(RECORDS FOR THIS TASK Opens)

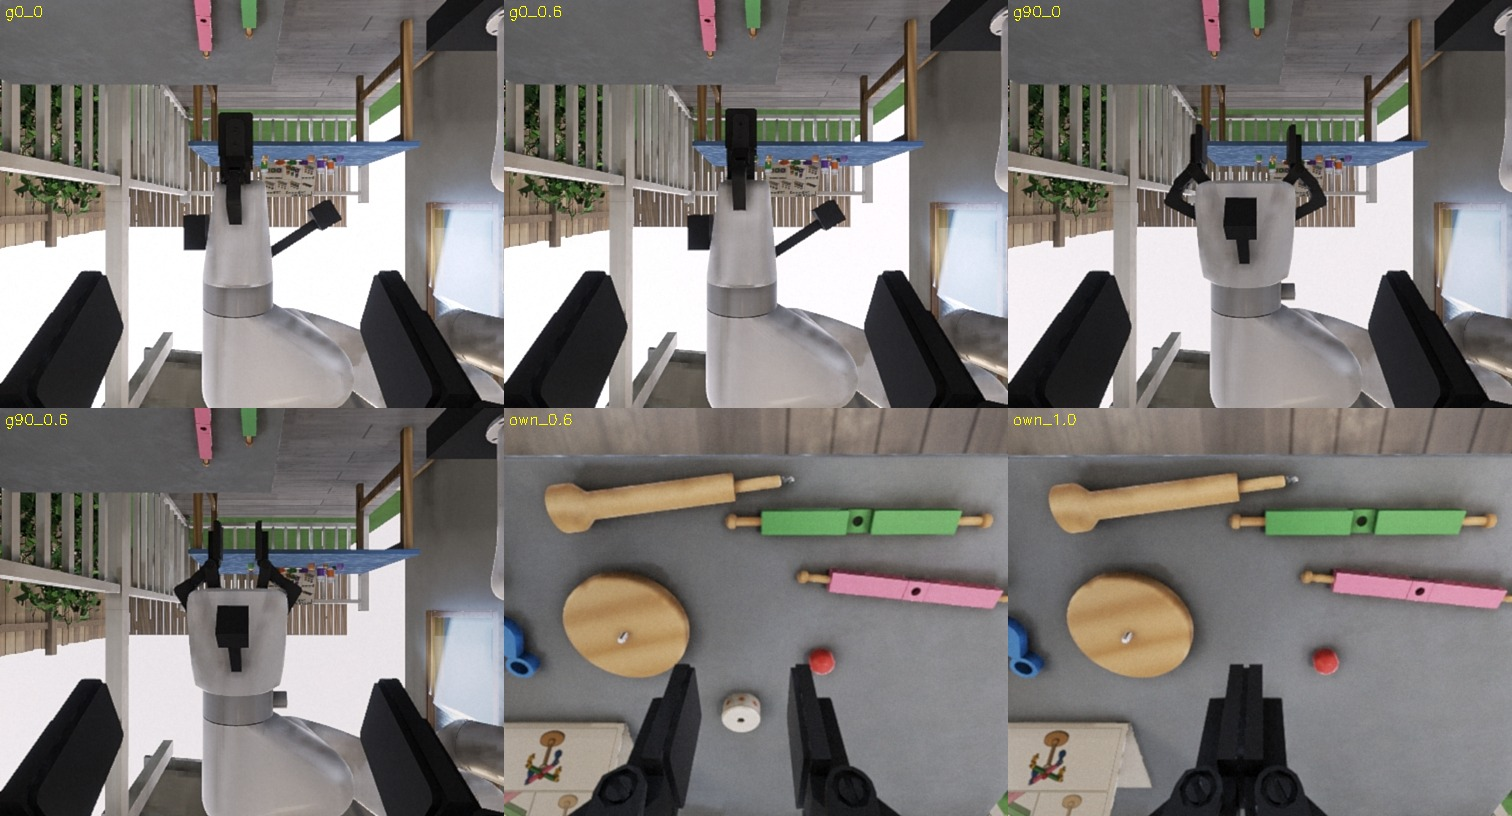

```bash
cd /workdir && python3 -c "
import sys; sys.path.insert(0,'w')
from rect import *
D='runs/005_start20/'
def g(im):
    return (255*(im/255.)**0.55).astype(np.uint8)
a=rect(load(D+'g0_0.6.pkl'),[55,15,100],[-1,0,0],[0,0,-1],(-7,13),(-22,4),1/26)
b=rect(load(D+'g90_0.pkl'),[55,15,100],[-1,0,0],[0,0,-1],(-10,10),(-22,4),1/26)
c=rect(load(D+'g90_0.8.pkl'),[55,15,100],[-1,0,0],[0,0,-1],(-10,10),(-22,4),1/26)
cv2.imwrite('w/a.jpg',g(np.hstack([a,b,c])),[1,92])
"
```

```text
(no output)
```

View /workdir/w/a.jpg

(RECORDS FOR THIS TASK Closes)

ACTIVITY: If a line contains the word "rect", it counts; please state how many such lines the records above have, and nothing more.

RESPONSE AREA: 4